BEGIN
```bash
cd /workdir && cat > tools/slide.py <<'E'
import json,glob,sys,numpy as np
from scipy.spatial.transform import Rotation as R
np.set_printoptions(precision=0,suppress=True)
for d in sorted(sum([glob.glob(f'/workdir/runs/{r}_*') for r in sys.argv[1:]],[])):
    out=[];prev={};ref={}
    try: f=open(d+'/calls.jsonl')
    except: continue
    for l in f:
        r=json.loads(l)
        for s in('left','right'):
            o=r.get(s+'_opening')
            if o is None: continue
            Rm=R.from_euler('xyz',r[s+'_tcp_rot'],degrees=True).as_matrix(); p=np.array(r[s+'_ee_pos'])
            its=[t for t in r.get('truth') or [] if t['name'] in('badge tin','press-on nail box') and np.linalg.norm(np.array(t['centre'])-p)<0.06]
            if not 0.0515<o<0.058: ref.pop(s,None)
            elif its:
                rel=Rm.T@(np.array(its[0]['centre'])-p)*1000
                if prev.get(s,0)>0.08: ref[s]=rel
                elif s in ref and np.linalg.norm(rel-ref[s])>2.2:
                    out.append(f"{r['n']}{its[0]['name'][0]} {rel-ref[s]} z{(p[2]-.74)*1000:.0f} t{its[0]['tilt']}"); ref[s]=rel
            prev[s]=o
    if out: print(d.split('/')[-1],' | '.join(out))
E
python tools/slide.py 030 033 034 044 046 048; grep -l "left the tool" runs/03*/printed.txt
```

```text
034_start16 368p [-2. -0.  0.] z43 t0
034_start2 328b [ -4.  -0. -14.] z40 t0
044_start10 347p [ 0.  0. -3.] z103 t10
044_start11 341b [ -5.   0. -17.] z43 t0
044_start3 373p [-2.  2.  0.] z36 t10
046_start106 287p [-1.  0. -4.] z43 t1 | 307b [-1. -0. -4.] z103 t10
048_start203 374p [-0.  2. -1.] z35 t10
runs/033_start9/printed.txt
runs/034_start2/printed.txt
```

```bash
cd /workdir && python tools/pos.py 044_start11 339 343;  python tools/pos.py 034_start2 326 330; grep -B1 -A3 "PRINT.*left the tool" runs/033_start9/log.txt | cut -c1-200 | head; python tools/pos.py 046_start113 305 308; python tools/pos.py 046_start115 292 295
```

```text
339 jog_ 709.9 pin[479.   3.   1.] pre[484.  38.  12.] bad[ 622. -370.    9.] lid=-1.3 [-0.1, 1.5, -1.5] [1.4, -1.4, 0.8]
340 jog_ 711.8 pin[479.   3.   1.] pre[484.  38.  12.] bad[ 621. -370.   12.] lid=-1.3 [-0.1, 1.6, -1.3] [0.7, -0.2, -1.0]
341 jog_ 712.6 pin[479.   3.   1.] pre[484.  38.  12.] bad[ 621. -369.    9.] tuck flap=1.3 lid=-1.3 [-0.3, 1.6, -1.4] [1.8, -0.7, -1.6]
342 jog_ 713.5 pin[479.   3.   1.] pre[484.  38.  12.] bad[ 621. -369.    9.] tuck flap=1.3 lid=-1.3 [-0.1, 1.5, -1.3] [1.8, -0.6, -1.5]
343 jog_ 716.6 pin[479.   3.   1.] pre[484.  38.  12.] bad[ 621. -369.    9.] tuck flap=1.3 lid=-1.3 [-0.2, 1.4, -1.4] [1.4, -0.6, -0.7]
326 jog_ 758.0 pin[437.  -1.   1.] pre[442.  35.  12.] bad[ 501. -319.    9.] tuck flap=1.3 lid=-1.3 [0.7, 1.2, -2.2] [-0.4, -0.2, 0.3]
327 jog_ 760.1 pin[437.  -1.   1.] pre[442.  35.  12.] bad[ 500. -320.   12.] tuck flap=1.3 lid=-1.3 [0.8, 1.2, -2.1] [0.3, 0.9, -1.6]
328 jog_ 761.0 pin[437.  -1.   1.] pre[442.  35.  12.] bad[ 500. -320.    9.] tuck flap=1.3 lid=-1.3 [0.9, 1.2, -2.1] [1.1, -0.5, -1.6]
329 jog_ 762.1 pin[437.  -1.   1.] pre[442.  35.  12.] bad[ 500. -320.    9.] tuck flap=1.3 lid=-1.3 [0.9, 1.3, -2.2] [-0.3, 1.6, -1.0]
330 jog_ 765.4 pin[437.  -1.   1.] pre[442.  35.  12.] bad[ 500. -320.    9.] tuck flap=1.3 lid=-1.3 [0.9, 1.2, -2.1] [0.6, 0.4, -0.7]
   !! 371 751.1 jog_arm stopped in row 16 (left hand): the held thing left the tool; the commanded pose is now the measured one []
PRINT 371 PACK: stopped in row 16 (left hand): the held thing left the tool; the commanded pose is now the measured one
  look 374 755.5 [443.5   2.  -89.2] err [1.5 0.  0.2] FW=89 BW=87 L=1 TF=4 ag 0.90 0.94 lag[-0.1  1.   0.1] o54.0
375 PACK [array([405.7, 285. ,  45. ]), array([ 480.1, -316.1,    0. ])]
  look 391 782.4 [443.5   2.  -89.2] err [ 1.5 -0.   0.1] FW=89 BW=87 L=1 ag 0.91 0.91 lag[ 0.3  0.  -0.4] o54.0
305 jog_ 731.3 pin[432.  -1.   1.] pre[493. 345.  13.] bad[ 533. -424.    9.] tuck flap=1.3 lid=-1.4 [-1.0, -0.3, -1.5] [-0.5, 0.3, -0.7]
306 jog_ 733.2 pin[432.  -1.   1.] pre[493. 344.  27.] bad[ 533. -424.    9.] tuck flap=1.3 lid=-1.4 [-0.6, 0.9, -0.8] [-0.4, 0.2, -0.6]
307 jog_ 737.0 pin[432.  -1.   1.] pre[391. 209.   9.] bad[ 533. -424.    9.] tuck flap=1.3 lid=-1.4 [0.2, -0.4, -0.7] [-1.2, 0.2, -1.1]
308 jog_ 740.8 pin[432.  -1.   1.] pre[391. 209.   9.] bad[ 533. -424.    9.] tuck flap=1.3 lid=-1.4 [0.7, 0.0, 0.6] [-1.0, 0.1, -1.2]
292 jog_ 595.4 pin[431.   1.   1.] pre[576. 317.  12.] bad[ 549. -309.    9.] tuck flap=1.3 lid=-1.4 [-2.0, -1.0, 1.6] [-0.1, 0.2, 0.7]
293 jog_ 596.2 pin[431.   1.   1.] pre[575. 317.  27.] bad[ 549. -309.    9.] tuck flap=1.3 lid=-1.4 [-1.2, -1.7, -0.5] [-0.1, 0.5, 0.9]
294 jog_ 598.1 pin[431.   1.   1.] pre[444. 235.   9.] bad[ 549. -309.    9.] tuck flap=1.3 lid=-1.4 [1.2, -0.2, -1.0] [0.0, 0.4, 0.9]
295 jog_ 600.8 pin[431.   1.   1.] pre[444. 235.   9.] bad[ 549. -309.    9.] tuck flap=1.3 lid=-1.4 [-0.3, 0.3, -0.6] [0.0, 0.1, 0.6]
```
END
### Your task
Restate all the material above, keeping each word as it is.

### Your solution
```bash
cd /workdir && cat > tools/slide.py <<'E'
import json,glob,sys,numpy as np
from scipy.spatial.transform import Rotation as R
np.set_printoptions(precision=0,suppress=True)
for d in sorted(sum([glob.glob(f'/workdir/runs/{r}_*') for r in sys.argv[1:]],[])):
    out=[];prev={};ref={}
    try: f=open(d+'/calls.jsonl')
    except: continue
    for l in f:
        r=json.loads(l)
        for s in('left','right'):
            o=r.get(s+'_opening')
            if o is None: continue
            Rm=R.from_euler('xyz',r[s+'_tcp_rot'],degrees=True).as_matrix(); p=np.array(r[s+'_ee_pos'])
            its=[t for t in r.get('truth') or [] if t['name'] in('badge tin','press-on nail box') and np.linalg.norm(np.array(t['centre'])-p)<0.06]
            if not 0.0515<o<0.058: ref.pop(s,None)
            elif its:
                rel=Rm.T@(np.array(its[0]['centre'])-p)*1000
                if prev.get(s,0)>0.08: ref[s]=rel
                elif s in ref and np.linalg.norm(rel-ref[s])>2.2:
                    out.append(f"{r['n']}{its[0]['name'][0]} {rel-ref[s]} z{(p[2]-.74)*1000:.0f} t{its[0]['tilt']}"); ref[s]=rel
            prev[s]=o
    if out: print(d.split('/')[-1],' | '.join(out))
E
python tools/slide.py 030 033 034 044 046 048; grep -l "left the tool" runs/03*/printed.txt
```

```text
034_start16 368p [-2. -0.  0.] z43 t0
034_start2 328b [ -4.  -0. -14.] z40 t0
044_start10 347p [ 0.  0. -3.] z103 t10
044_start11 341b [ -5.   0. -17.] z43 t0
044_start3 373p [-2.  2.  0.] z36 t10
046_start106 287p [-1.  0. -4.] z43 t1 | 307b [-1. -0. -4.] z103 t10
048_start203 374p [-0.  2. -1.] z35 t10
runs/033_start9/printed.txt
runs/034_start2/printed.txt
```

```bash
cd /workdir && python tools/pos.py 044_start11 339 343;  python tools/pos.py 034_start2 326 330; grep -B1 -A3 "PRINT.*left the tool" runs/033_start9/log.txt | cut -c1-200 | head; python tools/pos.py 046_start113 305 308; python tools/pos.py 046_start115 292 295
```

```text
339 jog_ 709.9 pin[479.   3.   1.] pre[484.  38.  12.] bad[ 622. -370.    9.] lid=-1.3 [-0.1, 1.5, -1.5] [1.4, -1.4, 0.8]
340 jog_ 711.8 pin[479.   3.   1.] pre[484.  38.  12.] bad[ 621. -370.   12.] lid=-1.3 [-0.1, 1.6, -1.3] [0.7, -0.2, -1.0]
341 jog_ 712.6 pin[479.   3.   1.] pre[484.  38.  12.] bad[ 621. -369.    9.] tuck flap=1.3 lid=-1.3 [-0.3, 1.6, -1.4] [1.8, -0.7, -1.6]
342 jog_ 713.5 pin[479.   3.   1.] pre[484.  38.  12.] bad[ 621. -369.    9.] tuck flap=1.3 lid=-1.3 [-0.1, 1.5, -1.3] [1.8, -0.6, -1.5]
343 jog_ 716.6 pin[479.   3.   1.] pre[484.  38.  12.] bad[ 621. -369.    9.] tuck flap=1.3 lid=-1.3 [-0.2, 1.4, -1.4] [1.4, -0.6, -0.7]
326 jog_ 758.0 pin[437.  -1.   1.] pre[442.  35.  12.] bad[ 501. -319.    9.] tuck flap=1.3 lid=-1.3 [0.7, 1.2, -2.2] [-0.4, -0.2, 0.3]
327 jog_ 760.1 pin[437.  -1.   1.] pre[442.  35.  12.] bad[ 500. -320.   12.] tuck flap=1.3 lid=-1.3 [0.8, 1.2, -2.1] [0.3, 0.9, -1.6]
328 jog_ 761.0 pin[437.  -1.   1.] pre[442.  35.  12.] bad[ 500. -320.    9.] tuck flap=1.3 lid=-1.3 [0.9, 1.2, -2.1] [1.1, -0.5, -1.6]
329 jog_ 762.1 pin[437.  -1.   1.] pre[442.  35.  12.] bad[ 500. -320.    9.] tuck flap=1.3 lid=-1.3 [0.9, 1.3, -2.2] [-0.3, 1.6, -1.0]
330 jog_ 765.4 pin[437.  -1.   1.] pre[442.  35.  12.] bad[ 500. -320.    9.] tuck flap=1.3 lid=-1.3 [0.9, 1.2, -2.1] [0.6, 0.4, -0.7]
   !! 371 751.1 jog_arm stopped in row 16 (left hand): the held thing left the tool; the commanded pose is now the measured one []
PRINT 371 PACK: stopped in row 16 (left hand): the held thing left the tool; the commanded pose is now the measured one
  look 374 755.5 [443.5   2.  -89.2] err [1.5 0.  0.2] FW=89 BW=87 L=1 TF=4 ag 0.90 0.94 lag[-0.1  1.   0.1] o54.0
375 PACK [array([405.7, 285. ,  45. ]), array([ 480.1, -316.1,    0. ])]
  look 391 782.4 [443.5   2.  -89.2] err [ 1.5 -0.   0.1] FW=89 BW=87 L=1 ag 0.91 0.91 lag[ 0.3  0.  -0.4] o54.0
305 jog_ 731.3 pin[432.  -1.   1.] pre[493. 345.  13.] bad[ 533. -424.    9.] tuck flap=1.3 lid=-1.4 [-1.0, -0.3, -1.5] [-0.5, 0.3, -0.7]
306 jog_ 733.2 pin[432.  -1.   1.] pre[493. 344.  27.] bad[ 533. -424.    9.] tuck flap=1.3 lid=-1.4 [-0.6, 0.9, -0.8] [-0.4, 0.2, -0.6]
307 jog_ 737.0 pin[432.  -1.   1.] pre[391. 209.   9.] bad[ 533. -424.    9.] tuck flap=1.3 lid=-1.4 [0.2, -0.4, -0.7] [-1.2, 0.2, -1.1]
308 jog_ 740.8 pin[432.  -1.   1.] pre[391. 209.   9.] bad[ 533. -424.    9.] tuck flap=1.3 lid=-1.4 [0.7, 0.0, 0.6] [-1.0, 0.1, -1.2]
292 jog_ 595.4 pin[431.   1.   1.] pre[576. 317.  12.] bad[ 549. -309.    9.] tuck flap=1.3 lid=-1.4 [-2.0, -1.0, 1.6] [-0.1, 0.2, 0.7]
293 jog_ 596.2 pin[431.   1.   1.] pre[575. 317.  27.] bad[ 549. -309.    9.] tuck flap=1.3 lid=-1.4 [-1.2, -1.7, -0.5] [-0.1, 0.5, 0.9]
294 jog_ 598.1 pin[431.   1.   1.] pre[444. 235.   9.] bad[ 549. -309.    9.] tuck flap=1.3 lid=-1.4 [1.2, -0.2, -1.0] [0.0, 0.4, 0.9]
295 jog_ 600.8 pin[431.   1.   1.] pre[444. 235.   9.] bad[ 549. -309.    9.] tuck flap=1.3 lid=-1.4 [-0.3, 0.3, -0.6] [0.0, 0.1, 0.6]
```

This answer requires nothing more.